16 yıldır memleketi yağmalayan, siyaseten hiçbir yere oturtulamayacak bir yapıyla karşı karşıyayız. Sadece ekonomik yağmadan, doğanın ve çevrenin yağmalanmasından bahsetmiyorum. Demokrasi, insan hakları, hukukun üstünlüğü, toplumsal barışın yağmalanmasıyla karşı karşıyayız. Artık yağma ve talanın sonuna gelinmiş olacaklar ki baskın bir erken seçim kararı aldılar. Cumhur ittifakı adı altına kurdukları milli cephe de bu paniğin göstergesi olsa gerek Öte yandan bu ittifakı karşına çıkan ve HDP’i dışarıda tutan diğer ittifak da demokrasi anlayışı, toplumsal barışın yeniden oluşturulmasının ilkeleri konusunda cumhur ittifakı ile aynı zihniyet dünyasına sahip. Dolayısıyla bu partilerden de demokrasi adına pek bir şey beklememek gerekir diye düşünüyorum. Zira tek odakları mevcut iktidarı alaşağı etmek olan bu ittifakın bırakın daha iyi bir demokratik toplum tasavvuru olsun, kaybedilmiş kazanımların yeniden yerli yerine oturtulması konusunda dahi ortak bir tasavvurları olduğunu düşünmüyorum.

"MÜCADELE SADECE PARLEMENTO DEĞIL TOPLUMUN HÜCRELERINDE YÜRÜTÜLÜR"

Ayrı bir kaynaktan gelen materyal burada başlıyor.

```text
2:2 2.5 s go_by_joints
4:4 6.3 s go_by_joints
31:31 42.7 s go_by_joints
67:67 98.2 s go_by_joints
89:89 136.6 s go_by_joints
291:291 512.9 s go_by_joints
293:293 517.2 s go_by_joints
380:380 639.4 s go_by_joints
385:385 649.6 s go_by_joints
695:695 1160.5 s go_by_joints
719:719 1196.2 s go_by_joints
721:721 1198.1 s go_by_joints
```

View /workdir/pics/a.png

"Cumhur ittifaki" ve "Millet" ittifakkı birbirine karşıt gibi görünen her iki blokun da ortaklaştığı ana eksenin HDP’yi baraj altında bırakarak parlamento dışı tutmak olduğu açıkça görülüyor: Sıfır baraj mantığı bunu açıkça gösteriyor. Bütün bunlara rağmen, adil bir seçim olduğunda barajı aşacağız, hatta 7 Haziran 2015 seçimlerinden daha iyi bir sonuç alacağız. Bizlerin parti olarak milletvekili hesabı gibi bir derdimiz yok. O nedenle bu seçimlerde kaç milletvekili çıkaracağımıza dair bir öngörüde bulunmak da çok anlamlı gelmiyor bana. Zira 7 haziran ve sonrasında kasım seçimlerinde gasp edilen oylarımıza rağmen, son iki yılda tutuklanan gözaltına alınan milletvekillerimize on binin üzerinde il ve ilçe eş-başkanlarımıza, partili aktivistlerimize rağmen oylarımızın düşmek bir yana artması, mücadelenin salt parlamentoda değil, doğrudan toplumun hücrelerinde yürütülmesi gerektiğini gösteriyor.